Which way does your filter face?

jmastron

LifeTime Supporter
Jul 21, 2014
505
Sacramento, CA
Pool Size
21000
Surface
Plaster
Chlorine
Salt Water Generator
(I'm starting this as a new thread because it's not directly related to the pump selection)

This may be a silly question, but which way does your filter face? I have a Pentair CCP420 that I put in last year:

if200m.jpg


Apologies for the mess, it all needs a good cleaning, and I inherited most of the mess. Anyway, I installed it the way I did because it seemed better to have the drain plug (below the inlet/outlet) accessible and not pointed at the pumps. But when I redo, it would certainly look better with less piping to have the inlet/outlet face the camera. How are most peoples' set up? Is it sufficient to think that when cleaning after I open the air vent the water will drain down to the outlet anyway and be light enough that I can just undo the unions and turn the filter before the final drain? Or was I thinking along the right lines when I installed it facing the way it is now, as stupid as it looks?
 
No, and part of it is determined by where your suction line is. I'd rather have fewer elbows on that side of the pump than the other. That said, I might have eliminated the extra 90s and 45 on the discharge run where it ties into SCH80, but that's not a huge deal.
 
Thanks. Clarifications: The black pipe isn't Sch80; it's just white Sch40 PVC painted black (and oh so much fun to scrape/rub with acetone to get off to glue new fittings to :-( ). That was all there from before we moved in.

I tied it in that weird way because I didn't know what those valves and tees were for and there wasn't enough exposed pipe to remove that last elbow. I just discovered they are from an old solar system that terminates on a roof at the other end of the pool (no panels) with pretty small pipes (1" out, 3/4" back), so I'm going to remove all of the painted pipe to where it goes into the ground on the lower right of the picture, and take a more direct route from the filter to the return pipe. Then I'm going to turn the new pump 90 degrees to the left, so the controls on it are accessible.

Really just trying to decide whether the drain needs to be reasonably accessible/away from the pump (like it is now), or if it's okay to have it face the pump (so I'd have to disconnect the unions and rotate the filter to get to the drain for the last bit of water). I'm leaning toward leaving it oriented the way it is.
 
I think I would rotate the filter 90* to the right and use some 45* fittings instead of 90s. I would not face the drain toward the pump. A lot of water comes out of that drain when you open it. I wouldn't work too hard to rotate that pump either. There isn't that much interaction with the controls and it is pretty easy to work it from any angle.
 
I think I would rotate the filter 90* to the right and use some 45* fittings instead of 90s. I would not face the drain toward the pump. A lot of water comes out of that drain when you open it. I wouldn't work too hard to rotate that pump either. There isn't that much interaction with the controls and it is pretty easy to work it from any angle.

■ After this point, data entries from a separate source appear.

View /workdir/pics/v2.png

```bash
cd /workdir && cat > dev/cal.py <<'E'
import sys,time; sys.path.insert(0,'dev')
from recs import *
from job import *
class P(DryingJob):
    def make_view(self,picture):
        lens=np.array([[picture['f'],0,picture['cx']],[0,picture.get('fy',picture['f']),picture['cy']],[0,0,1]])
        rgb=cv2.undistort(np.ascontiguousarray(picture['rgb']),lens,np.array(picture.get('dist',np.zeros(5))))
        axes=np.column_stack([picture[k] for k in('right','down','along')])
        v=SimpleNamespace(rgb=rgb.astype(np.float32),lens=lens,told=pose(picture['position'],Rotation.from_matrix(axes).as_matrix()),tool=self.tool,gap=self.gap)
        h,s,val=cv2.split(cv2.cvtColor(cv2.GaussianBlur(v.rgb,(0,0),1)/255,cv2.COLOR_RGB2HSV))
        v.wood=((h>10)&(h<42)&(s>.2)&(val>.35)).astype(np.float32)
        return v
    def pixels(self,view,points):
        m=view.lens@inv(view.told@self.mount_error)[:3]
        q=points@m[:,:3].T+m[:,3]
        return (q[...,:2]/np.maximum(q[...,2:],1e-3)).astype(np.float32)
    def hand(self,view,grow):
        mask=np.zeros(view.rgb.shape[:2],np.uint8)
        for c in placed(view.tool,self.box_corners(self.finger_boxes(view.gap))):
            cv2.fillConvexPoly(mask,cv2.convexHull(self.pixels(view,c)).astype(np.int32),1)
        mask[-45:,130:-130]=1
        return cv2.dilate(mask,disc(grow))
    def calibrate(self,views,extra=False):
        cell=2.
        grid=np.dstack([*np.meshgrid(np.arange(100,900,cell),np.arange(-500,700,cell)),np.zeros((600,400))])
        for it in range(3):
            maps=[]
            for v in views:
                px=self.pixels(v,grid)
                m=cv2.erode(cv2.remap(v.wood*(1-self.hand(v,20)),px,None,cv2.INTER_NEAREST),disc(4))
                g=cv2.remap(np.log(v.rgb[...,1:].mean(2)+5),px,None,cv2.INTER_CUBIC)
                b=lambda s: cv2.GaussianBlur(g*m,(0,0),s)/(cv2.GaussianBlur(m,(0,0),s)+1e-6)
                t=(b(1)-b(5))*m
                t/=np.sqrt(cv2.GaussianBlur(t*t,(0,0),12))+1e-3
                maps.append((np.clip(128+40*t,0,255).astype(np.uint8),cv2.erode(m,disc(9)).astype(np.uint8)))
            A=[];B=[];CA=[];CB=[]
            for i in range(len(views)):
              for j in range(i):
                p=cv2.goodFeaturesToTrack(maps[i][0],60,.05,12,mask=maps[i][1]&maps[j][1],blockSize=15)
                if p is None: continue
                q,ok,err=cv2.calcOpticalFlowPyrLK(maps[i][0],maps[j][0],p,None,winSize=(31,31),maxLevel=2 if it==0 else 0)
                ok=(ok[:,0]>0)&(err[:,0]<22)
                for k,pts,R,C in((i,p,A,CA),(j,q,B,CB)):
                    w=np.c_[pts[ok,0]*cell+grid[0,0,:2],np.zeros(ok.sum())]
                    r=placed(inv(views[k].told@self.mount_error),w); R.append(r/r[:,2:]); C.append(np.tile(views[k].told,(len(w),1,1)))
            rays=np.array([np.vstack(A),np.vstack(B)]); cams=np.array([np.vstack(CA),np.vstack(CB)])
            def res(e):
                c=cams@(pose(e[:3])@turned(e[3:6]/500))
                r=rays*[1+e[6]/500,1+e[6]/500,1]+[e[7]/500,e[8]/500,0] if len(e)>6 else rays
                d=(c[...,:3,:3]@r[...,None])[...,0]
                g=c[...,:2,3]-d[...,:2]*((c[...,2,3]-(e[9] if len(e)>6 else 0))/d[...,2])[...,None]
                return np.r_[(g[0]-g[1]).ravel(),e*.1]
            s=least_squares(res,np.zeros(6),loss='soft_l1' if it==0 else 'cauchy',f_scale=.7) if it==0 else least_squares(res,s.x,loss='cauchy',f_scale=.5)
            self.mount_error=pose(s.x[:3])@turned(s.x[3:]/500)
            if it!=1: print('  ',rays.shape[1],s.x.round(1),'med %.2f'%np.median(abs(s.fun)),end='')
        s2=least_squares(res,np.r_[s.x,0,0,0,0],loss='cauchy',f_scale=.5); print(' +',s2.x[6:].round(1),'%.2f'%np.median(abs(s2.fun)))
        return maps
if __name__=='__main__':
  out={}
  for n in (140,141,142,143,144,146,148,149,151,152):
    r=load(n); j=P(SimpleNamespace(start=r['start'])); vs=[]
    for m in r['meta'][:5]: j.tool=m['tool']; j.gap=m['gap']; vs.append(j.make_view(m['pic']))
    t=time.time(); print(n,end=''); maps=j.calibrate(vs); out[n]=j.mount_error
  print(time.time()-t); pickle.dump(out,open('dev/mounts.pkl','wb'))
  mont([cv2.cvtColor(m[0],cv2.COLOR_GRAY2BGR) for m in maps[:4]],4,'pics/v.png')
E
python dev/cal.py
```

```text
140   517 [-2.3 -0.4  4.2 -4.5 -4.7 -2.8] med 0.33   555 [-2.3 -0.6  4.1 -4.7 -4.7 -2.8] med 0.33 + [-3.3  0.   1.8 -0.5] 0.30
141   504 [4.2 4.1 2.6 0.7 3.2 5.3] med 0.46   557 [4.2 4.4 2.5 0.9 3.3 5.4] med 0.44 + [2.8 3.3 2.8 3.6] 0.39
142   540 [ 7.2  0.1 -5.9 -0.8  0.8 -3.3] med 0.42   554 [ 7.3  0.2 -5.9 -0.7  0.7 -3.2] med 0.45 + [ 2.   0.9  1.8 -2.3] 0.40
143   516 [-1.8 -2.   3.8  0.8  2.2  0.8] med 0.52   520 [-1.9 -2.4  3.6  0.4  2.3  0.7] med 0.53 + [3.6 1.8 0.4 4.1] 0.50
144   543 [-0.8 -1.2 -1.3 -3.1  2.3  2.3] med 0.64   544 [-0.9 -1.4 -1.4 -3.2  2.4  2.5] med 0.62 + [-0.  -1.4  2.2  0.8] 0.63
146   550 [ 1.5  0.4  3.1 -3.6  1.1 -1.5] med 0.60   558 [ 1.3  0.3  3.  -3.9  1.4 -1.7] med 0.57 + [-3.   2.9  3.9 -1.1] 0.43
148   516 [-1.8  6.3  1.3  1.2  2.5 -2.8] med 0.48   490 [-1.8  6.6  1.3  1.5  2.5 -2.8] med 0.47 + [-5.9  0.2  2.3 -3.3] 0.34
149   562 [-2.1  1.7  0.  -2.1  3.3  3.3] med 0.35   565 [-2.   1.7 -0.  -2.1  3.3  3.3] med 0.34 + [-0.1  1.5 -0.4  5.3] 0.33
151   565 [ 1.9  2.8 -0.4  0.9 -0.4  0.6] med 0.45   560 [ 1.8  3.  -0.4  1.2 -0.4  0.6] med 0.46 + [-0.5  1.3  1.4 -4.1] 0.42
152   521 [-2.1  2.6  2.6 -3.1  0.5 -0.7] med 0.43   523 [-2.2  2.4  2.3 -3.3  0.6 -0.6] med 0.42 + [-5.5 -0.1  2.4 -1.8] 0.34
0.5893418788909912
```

Rotate it 90deg from where it is in that pic, so that the pipes go all the way around it? Or do you mean leave it where it is, rotated 90deg from the pump already? Using 45s is a good idea in any case, I have a pile of 90s ready to go but may get some 45s and see how that goes.

The picture doesn't do justice to the weird pump "house" the previous owner built; the roof is right above the frame, so it's very awkward to get to anything in the middle of the pad (I had to remove the rear roof for the filter to fit). Planning to rebuild as a taller structure, but that's far down on the list. I'm going to be playing with the speeds to see how skimming/cleaning/slow circulation do, and I definitely want easy access to the "Quick Clean" button as I end up adding chlorine at random times late at night often. Eventually an automation system will come with the electrical redo and make that not important, but for now it is.
 
Rotate the filter plumbing 90* toward the camera, counterclockwise. Yeah, to the right was sorta backwards.

That makes more sense, thanks :). I made a top-view diagram to make the options clearer in my head (not to any kind of real scale):
9zwzr7.jpg


I think I'll see how disconnecting the filter goes -- if it drains down below the outlet into the pool and is light enough then to disconnect the unions and move for cleaning in the future (so I can drain away from the pad altogether, then I'll do option B. If it looks like I'm going to want to open the drain in place in the future, then I'll do option A to make that easier.